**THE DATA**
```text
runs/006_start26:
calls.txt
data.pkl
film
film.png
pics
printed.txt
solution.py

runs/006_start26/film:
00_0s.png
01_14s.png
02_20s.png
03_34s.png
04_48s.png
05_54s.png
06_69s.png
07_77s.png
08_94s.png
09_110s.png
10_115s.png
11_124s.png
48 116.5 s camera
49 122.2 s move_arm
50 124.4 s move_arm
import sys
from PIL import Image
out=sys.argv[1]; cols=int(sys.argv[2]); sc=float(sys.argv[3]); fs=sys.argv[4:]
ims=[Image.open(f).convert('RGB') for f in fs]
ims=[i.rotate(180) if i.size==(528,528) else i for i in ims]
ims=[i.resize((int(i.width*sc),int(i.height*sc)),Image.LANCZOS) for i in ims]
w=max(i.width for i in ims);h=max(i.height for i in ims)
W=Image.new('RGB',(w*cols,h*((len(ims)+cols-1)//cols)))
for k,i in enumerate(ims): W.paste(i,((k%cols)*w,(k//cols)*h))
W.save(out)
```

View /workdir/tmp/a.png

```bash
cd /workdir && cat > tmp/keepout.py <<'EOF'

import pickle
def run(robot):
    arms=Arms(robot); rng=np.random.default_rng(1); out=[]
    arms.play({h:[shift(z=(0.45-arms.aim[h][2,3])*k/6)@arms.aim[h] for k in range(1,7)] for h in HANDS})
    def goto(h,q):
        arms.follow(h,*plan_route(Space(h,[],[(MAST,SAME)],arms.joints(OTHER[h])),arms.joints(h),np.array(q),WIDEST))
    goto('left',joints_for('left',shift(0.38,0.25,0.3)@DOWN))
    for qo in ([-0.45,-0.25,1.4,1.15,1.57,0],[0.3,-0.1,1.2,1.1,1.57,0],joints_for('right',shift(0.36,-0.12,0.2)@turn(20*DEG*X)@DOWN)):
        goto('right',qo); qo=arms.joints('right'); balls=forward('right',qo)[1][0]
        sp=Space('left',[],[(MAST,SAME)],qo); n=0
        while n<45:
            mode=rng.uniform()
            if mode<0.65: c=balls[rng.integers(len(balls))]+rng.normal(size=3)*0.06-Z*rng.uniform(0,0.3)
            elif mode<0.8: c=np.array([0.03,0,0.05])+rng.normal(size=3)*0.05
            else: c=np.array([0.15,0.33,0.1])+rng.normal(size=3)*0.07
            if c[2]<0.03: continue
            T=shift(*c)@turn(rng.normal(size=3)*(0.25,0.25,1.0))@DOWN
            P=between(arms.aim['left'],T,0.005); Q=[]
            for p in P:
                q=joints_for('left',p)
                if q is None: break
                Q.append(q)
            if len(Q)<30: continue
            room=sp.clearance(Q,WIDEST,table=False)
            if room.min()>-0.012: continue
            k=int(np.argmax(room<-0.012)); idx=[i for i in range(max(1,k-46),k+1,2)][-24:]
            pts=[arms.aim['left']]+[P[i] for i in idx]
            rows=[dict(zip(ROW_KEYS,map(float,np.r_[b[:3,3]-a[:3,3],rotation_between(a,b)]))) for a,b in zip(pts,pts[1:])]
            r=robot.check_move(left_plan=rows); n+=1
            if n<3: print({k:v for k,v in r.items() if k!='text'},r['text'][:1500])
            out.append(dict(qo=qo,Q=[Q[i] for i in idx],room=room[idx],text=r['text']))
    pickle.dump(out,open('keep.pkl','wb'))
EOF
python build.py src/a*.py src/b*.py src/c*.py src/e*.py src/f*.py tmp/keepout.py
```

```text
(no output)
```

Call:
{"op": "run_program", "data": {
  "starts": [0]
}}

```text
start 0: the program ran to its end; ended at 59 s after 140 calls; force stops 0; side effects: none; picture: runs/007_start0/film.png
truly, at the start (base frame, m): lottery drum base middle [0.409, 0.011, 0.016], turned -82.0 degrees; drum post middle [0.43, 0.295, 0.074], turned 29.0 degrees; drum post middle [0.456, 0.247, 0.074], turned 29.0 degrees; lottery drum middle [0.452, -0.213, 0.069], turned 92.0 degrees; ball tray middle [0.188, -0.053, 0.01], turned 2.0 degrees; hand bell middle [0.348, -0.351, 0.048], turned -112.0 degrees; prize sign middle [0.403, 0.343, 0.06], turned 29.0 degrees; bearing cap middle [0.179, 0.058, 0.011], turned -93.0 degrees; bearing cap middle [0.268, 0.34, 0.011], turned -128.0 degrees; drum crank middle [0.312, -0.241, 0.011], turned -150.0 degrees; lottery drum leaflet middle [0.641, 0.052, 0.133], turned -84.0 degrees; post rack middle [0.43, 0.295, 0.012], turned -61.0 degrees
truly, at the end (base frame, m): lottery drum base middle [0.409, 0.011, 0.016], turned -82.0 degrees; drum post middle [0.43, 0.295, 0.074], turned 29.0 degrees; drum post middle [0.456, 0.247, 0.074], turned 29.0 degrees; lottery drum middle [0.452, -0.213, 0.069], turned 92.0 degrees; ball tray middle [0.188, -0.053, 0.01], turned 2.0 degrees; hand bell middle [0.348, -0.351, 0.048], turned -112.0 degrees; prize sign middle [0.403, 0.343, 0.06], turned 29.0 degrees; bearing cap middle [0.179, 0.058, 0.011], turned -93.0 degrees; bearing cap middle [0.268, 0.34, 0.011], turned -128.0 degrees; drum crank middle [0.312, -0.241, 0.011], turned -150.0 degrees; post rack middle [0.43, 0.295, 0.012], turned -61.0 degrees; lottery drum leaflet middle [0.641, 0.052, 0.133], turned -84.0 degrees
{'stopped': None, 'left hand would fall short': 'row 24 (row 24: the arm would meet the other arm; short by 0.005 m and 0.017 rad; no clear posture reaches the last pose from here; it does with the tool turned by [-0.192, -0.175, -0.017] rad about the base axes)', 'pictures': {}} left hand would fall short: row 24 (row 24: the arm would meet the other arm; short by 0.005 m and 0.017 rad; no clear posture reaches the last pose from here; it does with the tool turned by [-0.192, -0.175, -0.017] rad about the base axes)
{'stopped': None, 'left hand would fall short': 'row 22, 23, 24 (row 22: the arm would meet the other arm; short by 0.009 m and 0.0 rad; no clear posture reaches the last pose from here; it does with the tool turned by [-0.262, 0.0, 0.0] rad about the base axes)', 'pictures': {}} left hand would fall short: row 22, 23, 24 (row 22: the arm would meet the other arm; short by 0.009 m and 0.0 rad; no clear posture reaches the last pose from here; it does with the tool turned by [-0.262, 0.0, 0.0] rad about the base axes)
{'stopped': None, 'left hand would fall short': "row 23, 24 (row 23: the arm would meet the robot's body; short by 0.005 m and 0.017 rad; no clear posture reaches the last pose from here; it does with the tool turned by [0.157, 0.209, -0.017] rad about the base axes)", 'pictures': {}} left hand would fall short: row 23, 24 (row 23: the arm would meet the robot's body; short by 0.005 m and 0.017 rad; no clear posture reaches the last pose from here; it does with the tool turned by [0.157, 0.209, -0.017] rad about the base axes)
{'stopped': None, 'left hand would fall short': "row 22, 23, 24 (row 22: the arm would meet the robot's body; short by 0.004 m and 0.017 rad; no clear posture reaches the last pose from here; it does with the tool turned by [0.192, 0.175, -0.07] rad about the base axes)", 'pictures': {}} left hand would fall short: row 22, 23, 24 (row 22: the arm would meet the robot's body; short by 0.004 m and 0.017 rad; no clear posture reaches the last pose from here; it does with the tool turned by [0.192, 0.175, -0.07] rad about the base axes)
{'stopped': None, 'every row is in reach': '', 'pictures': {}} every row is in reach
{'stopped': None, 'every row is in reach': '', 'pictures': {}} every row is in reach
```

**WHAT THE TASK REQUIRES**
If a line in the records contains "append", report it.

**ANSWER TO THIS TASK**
                Q.append(q)
            out.append(dict(qo=qo,Q=[Q[i] for i in idx],room=room[idx],text=r['text']))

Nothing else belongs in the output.